Gleich zu Beginn versucht Wader sich seines eigenen Mythos“ zu entledigen. Sein Lied „Heute hier, morgen dort“ hat sich in seiner ergreifenden sprachlichen Schlichtheit, seiner einprägsamen Melodie und seiner pragmatischen Weltsicht vom Autor längst verselbständigt. Fast jeder kennt es, nur wenige verbinden es mit Wader. Das hier besungene Unstete des Lebens, die Veränderung, die ein Teil davon ist und das ewige Wandern, können als hymnische Programmatik des Sängers aufgefasst werden. Dass Wader hier, wie auch in seinen romantischen Liedern über einen „Hölzernen Brunnen“, an dessen „kühlem Grunde“ Freunde ein unvergessenes Mahl einnehmen, oder über einen „Weißdornbusch“, unter dem Wader Zauberer Merlin schnarchen hört, ziemlich nah am deutschen Idealismus ist, haben auch Rechtsextreme wahrgenommen. Nazis singen Wader, den Kommunisten und Friedensaktivisten?! Gegen eine Vereinnahmung wehrt sich Hannes Wader fassungslos mit einer gesungenen Erklärung. Hat es seinen Liedern an Deutlichkeit gefehlt? „Seiner Feinde muss man sich erwehren“, kommt er zum kämpferischen Schluss, er „rede nicht mit Nazis“. Der Saal teilt diese Meinung und applaudiert hier besonders Rücken stärkend.
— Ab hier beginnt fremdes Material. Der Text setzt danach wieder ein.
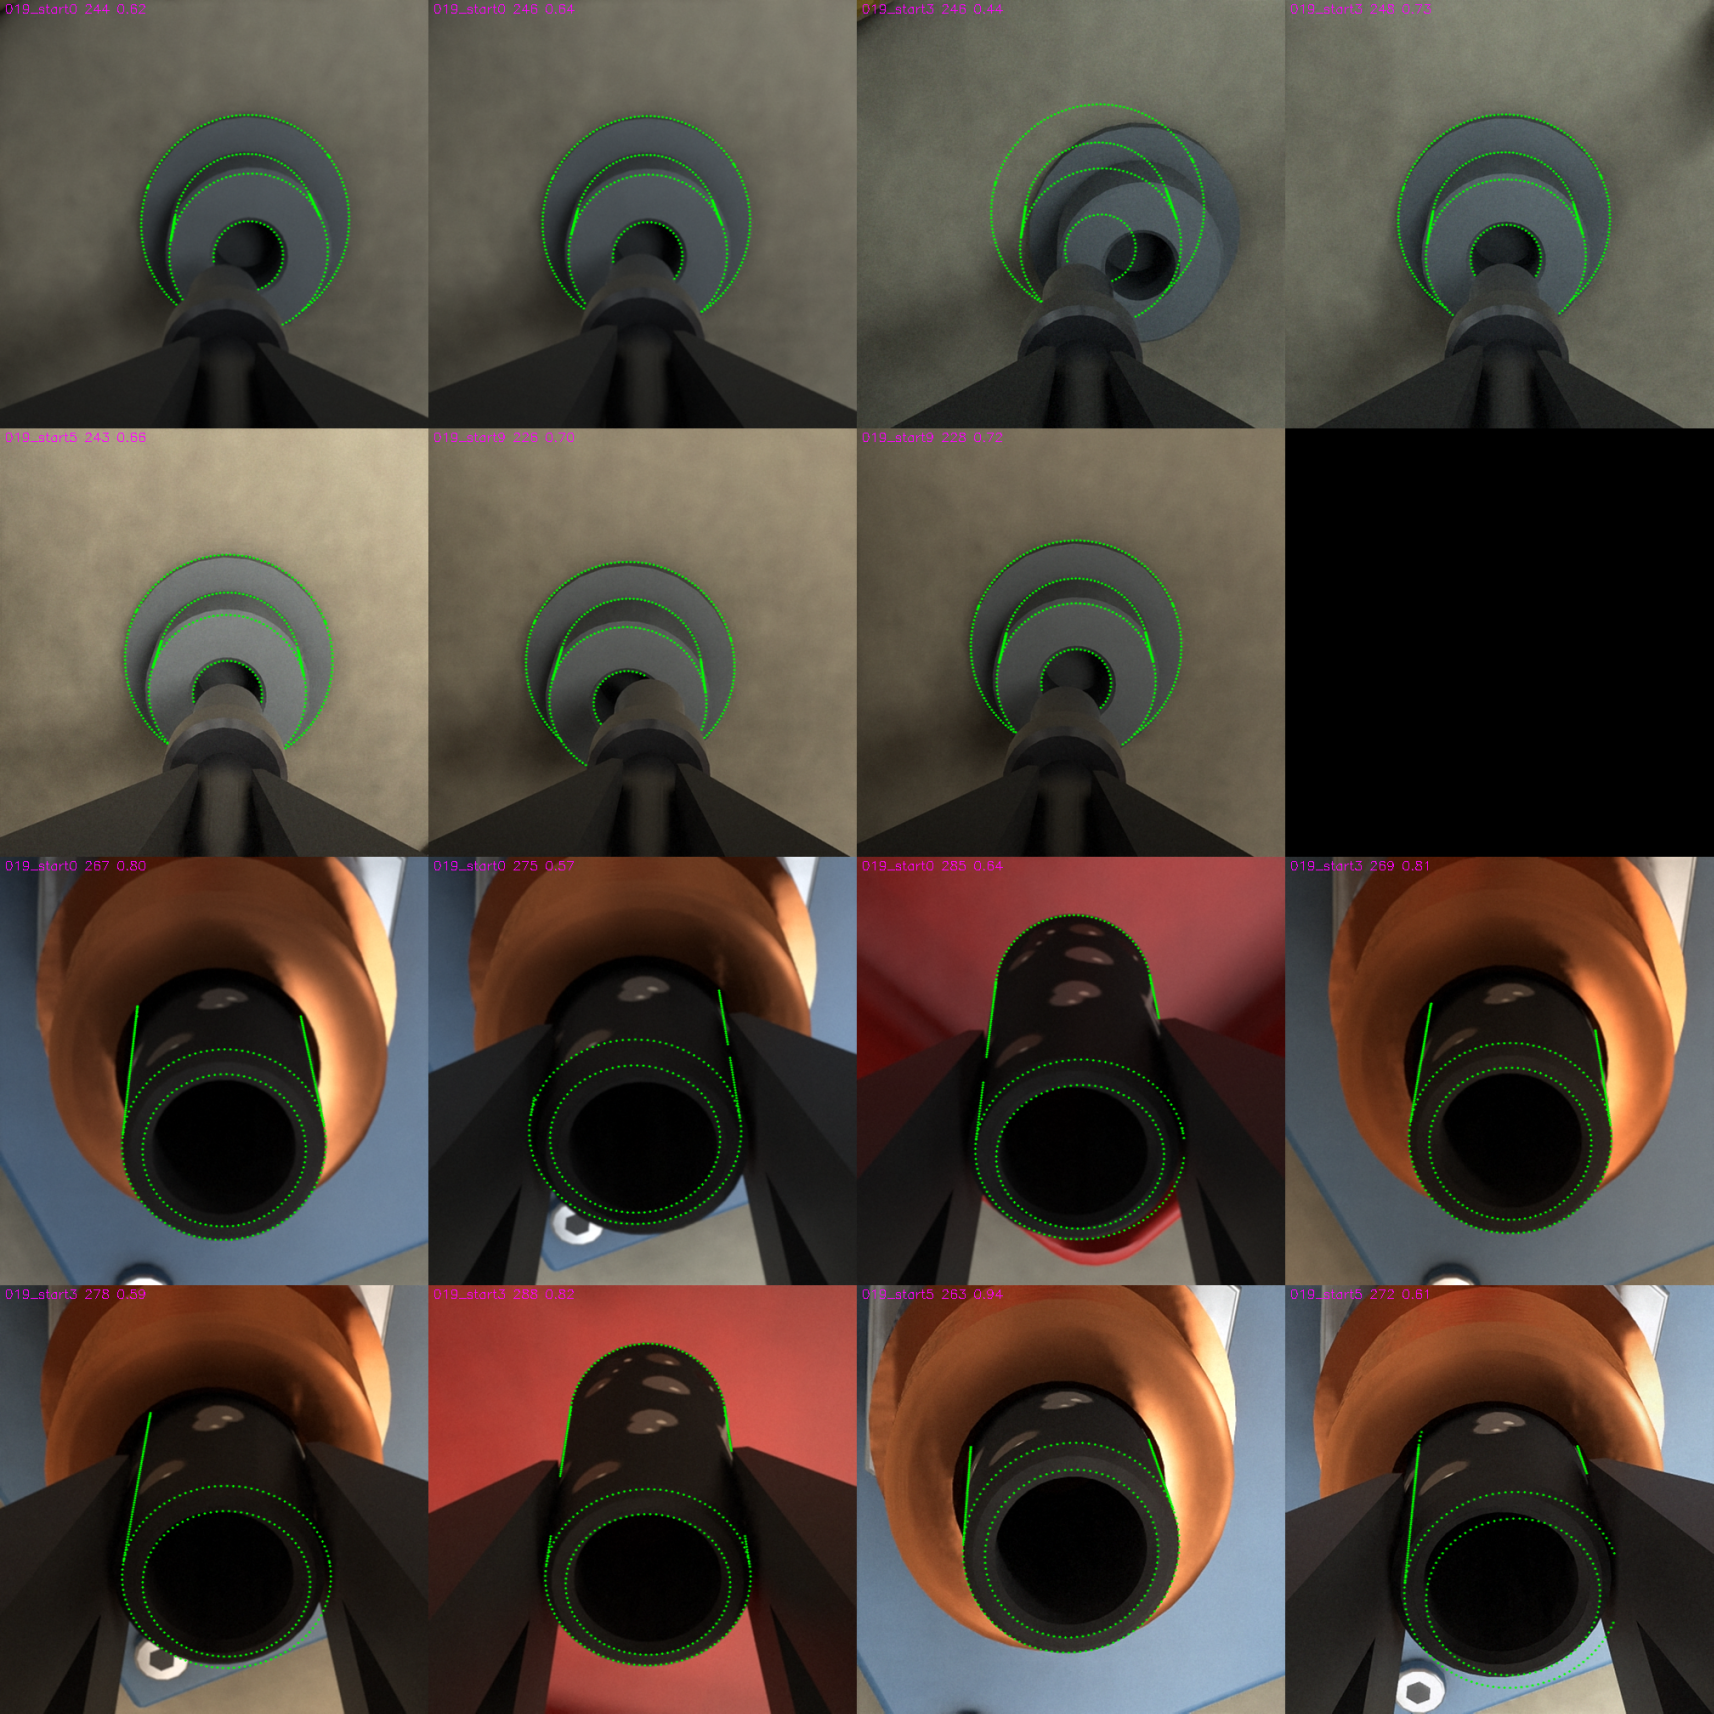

Die kritischen Zeitreisen des Hannes Wader reichen zurück bis in die Zeit des Soldatenkönigs: „Oh König von Preußen“, ein Anti-Militarismus-Song über die Qualen eines Soldaten unter Friedrich-Wilhelm I., wird vom Potsdamer Publikum natürlich besonders warmherzig aufgenommen.

Die schwierigste Unternehmung in die Vergangenheit ist für Hannes Wader jedoch die eigene Familiengeschichte, deren sozialdemokratische Wurzeln er im Stück „Familienerbe“ in epischer Länge vertont hat. Sie reicht von dem Vorfahre, der im 19. Jahrhundert aufgrund der Sozialistengesetze verfolgt wurde, bis zum Vater, dessen Haltung gegen einen alten Nazi Wader immer bewunderte. Hier ist Wader ganz bei sich: Politische Geschichte, die von persönlicher nicht zu trennen ist. „Ich möchte, dass die Erinnerung an sie nicht so schnell verblasst“, singt er mit warmem Timbre und meint: Im Guten wie im Schlechten.